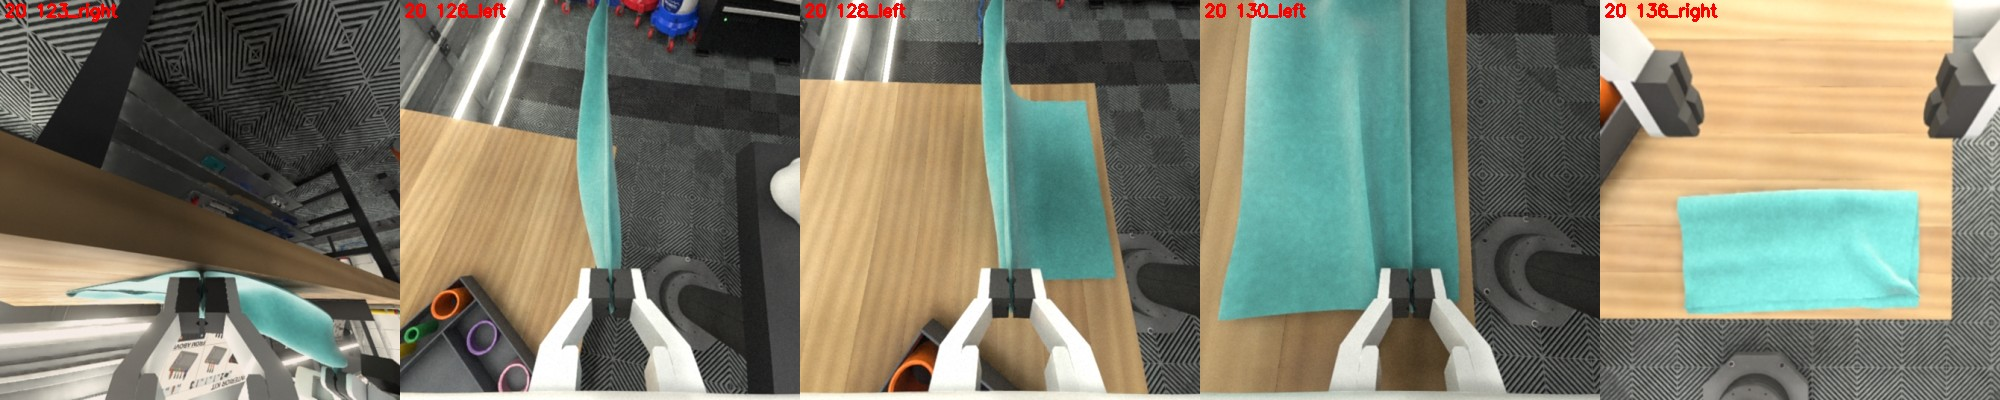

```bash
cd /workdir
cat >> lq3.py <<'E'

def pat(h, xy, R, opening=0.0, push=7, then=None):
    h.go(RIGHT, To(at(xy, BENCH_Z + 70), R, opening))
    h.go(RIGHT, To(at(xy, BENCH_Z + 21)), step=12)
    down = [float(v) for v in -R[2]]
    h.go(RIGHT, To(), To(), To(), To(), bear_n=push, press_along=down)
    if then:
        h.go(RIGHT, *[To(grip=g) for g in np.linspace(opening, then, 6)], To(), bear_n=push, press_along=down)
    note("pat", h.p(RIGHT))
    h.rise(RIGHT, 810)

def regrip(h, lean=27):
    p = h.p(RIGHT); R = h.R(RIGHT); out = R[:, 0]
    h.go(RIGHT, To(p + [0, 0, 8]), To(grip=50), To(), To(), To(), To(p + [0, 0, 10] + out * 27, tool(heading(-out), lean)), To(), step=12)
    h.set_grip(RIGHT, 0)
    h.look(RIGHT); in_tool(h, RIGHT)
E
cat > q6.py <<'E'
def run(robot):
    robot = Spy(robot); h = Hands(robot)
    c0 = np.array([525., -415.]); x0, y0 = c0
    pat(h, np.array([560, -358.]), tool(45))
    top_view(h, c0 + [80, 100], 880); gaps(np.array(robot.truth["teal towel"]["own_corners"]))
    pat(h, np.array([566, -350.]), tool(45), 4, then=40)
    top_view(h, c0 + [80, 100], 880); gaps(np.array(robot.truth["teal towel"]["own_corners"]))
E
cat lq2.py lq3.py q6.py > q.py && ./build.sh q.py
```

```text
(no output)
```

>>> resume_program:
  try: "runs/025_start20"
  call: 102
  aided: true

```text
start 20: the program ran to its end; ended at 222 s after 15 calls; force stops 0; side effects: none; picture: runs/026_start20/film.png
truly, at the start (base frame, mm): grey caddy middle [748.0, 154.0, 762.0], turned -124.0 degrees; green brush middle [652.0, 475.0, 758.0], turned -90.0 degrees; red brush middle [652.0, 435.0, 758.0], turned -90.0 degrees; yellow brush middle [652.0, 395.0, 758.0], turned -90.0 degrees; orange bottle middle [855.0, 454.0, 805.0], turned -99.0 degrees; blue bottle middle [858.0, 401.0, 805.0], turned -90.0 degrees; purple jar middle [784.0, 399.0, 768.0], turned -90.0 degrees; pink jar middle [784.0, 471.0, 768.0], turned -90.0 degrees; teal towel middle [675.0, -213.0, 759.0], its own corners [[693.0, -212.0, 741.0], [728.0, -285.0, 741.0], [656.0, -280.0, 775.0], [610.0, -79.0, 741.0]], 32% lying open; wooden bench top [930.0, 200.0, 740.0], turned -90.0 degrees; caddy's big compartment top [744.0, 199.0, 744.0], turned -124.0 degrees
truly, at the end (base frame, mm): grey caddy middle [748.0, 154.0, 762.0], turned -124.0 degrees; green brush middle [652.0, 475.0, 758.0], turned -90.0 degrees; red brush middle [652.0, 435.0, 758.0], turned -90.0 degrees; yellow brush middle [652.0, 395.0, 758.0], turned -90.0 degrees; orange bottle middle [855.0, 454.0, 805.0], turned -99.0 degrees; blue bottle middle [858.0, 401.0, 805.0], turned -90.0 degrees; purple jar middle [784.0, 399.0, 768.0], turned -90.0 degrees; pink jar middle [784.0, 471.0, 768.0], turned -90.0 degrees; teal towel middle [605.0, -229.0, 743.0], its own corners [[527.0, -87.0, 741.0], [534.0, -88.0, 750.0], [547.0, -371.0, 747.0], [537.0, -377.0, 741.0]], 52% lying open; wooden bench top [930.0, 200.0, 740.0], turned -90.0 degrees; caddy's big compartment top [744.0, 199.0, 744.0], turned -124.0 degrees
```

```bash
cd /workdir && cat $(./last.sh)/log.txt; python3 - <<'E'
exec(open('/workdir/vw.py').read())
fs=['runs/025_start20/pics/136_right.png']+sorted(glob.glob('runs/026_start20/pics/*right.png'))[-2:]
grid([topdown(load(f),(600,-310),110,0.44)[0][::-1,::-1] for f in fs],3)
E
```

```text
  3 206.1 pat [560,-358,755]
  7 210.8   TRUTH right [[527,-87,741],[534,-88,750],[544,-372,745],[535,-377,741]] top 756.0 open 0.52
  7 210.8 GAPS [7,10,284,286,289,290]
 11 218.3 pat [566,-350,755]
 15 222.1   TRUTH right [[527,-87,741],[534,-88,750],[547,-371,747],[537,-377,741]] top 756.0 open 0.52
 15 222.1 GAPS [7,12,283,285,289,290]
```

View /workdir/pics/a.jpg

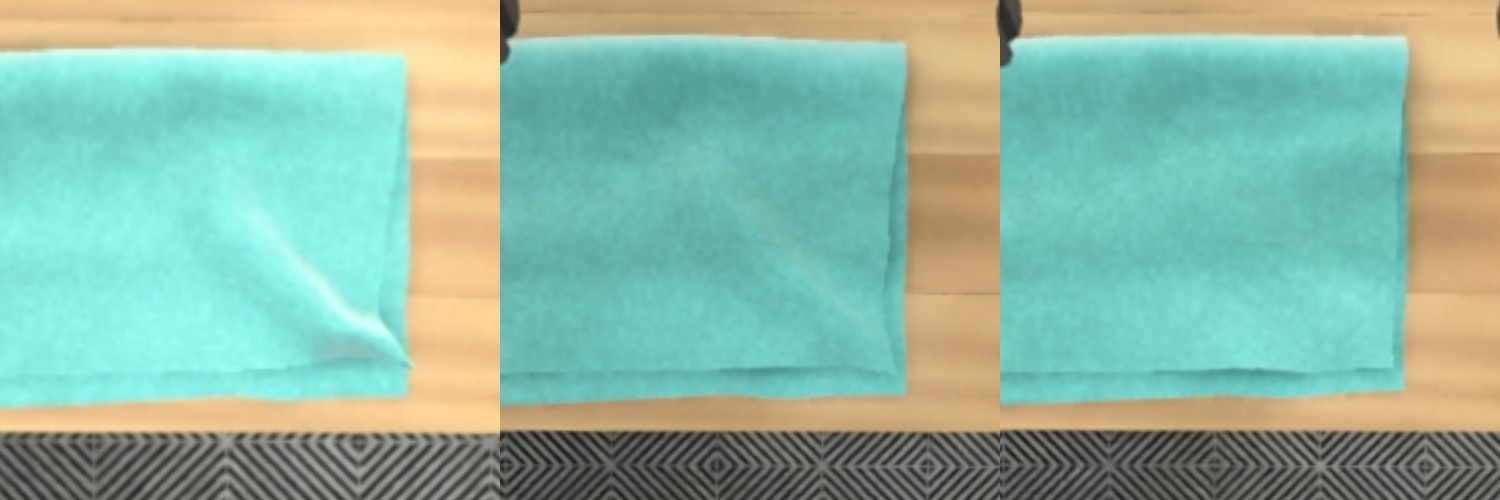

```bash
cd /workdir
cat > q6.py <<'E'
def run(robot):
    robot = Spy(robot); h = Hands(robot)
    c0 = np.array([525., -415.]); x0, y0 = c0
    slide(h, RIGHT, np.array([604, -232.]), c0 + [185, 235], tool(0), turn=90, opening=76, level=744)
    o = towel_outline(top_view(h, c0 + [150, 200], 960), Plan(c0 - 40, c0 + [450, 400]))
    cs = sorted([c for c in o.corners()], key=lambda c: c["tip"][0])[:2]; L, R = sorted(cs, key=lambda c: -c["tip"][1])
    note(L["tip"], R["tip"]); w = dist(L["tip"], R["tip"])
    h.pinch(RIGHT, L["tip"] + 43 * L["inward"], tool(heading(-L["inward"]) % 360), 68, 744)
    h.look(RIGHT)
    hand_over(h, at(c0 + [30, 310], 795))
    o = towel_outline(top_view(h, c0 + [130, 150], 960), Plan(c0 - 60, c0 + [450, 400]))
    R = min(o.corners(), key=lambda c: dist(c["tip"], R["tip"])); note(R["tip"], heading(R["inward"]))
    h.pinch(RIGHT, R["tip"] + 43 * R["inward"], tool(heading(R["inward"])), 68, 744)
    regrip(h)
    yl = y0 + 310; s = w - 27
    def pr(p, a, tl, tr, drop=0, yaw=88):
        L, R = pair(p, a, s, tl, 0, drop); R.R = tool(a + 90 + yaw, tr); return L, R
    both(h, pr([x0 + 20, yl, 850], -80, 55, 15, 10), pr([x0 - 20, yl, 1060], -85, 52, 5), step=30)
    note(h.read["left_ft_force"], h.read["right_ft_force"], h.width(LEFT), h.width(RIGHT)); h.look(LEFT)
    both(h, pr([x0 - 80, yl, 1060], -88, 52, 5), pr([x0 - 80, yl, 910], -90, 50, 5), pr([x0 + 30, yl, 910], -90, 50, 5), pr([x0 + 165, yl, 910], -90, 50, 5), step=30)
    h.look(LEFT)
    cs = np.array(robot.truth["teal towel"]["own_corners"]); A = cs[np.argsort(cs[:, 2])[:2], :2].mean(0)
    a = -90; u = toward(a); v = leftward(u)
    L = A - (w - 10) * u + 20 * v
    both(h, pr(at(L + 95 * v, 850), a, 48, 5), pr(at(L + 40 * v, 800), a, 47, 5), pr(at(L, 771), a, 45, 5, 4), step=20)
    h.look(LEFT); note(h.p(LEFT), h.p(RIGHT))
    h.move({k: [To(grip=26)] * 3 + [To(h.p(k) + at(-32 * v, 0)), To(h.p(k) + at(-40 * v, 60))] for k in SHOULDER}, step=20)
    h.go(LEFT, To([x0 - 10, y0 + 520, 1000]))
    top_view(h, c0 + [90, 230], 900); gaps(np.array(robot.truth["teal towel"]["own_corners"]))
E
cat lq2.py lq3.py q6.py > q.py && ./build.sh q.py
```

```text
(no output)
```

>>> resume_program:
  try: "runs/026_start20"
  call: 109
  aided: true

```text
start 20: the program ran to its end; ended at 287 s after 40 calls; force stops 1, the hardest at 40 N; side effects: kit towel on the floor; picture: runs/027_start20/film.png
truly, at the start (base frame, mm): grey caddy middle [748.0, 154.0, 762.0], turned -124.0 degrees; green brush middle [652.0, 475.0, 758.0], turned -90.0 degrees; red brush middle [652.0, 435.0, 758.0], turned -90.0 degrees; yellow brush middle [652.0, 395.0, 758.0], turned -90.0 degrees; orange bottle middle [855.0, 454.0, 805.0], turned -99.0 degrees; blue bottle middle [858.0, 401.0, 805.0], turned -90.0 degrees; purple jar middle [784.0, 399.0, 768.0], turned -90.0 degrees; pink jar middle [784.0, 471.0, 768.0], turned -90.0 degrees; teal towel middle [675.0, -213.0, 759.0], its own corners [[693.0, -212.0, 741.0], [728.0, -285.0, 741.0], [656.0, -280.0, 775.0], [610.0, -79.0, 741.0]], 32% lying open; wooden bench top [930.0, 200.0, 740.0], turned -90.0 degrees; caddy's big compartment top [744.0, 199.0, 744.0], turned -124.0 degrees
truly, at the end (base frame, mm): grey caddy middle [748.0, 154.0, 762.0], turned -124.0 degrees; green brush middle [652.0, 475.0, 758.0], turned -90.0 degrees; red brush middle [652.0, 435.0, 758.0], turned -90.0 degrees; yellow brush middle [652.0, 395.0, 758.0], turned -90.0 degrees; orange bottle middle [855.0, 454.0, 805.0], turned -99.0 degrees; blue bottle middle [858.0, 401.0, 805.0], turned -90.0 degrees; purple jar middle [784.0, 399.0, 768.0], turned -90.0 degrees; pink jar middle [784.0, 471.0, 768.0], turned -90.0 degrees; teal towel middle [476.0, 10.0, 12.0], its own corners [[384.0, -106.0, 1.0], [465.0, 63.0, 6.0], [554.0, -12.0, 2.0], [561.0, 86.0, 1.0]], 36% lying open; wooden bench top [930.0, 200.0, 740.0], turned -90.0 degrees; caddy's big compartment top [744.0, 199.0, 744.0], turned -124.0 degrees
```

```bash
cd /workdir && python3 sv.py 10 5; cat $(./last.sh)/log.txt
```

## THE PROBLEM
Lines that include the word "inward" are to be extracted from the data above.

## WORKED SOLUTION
    h.pinch(RIGHT, L["tip"] + 43 * L["inward"], tool(heading(-L["inward"]) % 360), 68, 744)
    R = min(o.corners(), key=lambda c: dist(c["tip"], R["tip"])); note(R["tip"], heading(R["inward"]))
    h.pinch(RIGHT, R["tip"] + 43 * R["inward"], tool(heading(R["inward"])), 68, 744)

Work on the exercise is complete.